一个多月以来,两件大事让“能源互联网”概念持续高热。 先是在9月2日的APEC能源部长会议中,国家电网董事长刘振亚作了主旨为“构建全球能源互联网,服务人类社会可持续发展”的发言。之后,中国互联网巨头阿里巴巴于9月19日在纽交所上市,融资近220亿美元,成为全球有史以来规模最大的IPO。
如果说刘振亚董事长的讲话,代表了趋势预判的专业声音;那么阿里巴巴的商业奇迹无疑是让一切跟“互联网”沾边的东西都变得诱人起来。其中当然也包括了能源互联网,它也被认为是“第三次工业革命”的重要组成部分。
于是,人们对于能源互联网的热情迅速高涨了起来:一方面,人们对其帮助解决能源领域的一系列棘手问题,寄予了极大希望。仿佛清洁能源的高效普及、可持续的能源利用、环境保护等“老大难”,都有了救命稻草。另一方面,人们也对其中蕴藏的财富价值进行了极为大胆的想象,甚至直接喊出了“下一个阿里巴巴一定出在能源互联网”的口号。

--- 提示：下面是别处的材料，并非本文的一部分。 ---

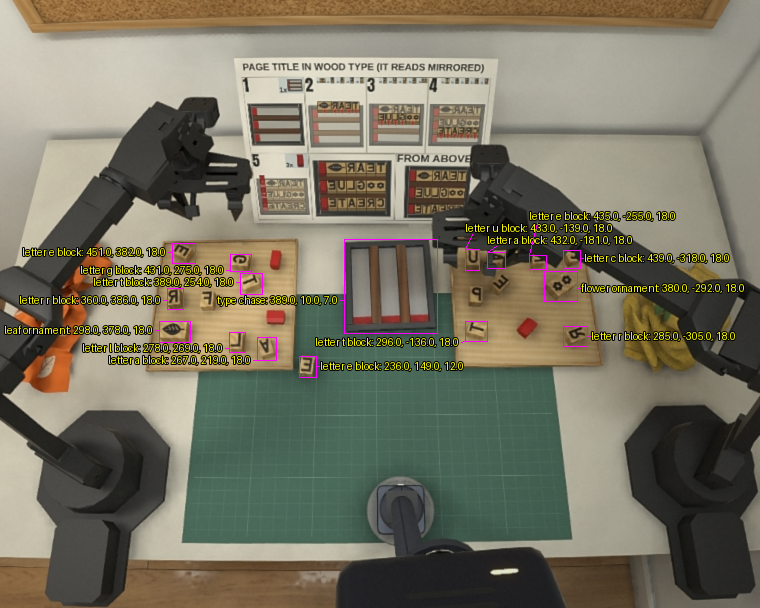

但如果我们冷静的对比各界对于能源互联网的预期,与当下能源产业中科学技术、商业模式等软硬条件的现状,也许将得出一个较悲观的结论:我们离真正建成一张能解决实际问题的能源互联网,在各方面条件上都还欠缺甚多。建成在规模、商业价值上也堪比信息因特网的能源互联网,更是难上加难。
如果将信息互联网看做网络本身(包括了它的硬件基础和运行规则,作为一个平台)与“信息”这一主要“有效载荷”(或者说“主要内容”)的结合。那么可以说其系统化程度、调配分发效率、个体间交流效率、普及程度等等方面,已经达到了相当的高度。而“能源互联网--能量”这对组合,离到达这一高度还有一系列障碍需要克服。这些障碍中有一些是技术性的,可以随着我们科学技术的发展被逐渐解决。但还有很多障碍是根源性的,搭建一个能源互联网本身就比信息互联网要困难。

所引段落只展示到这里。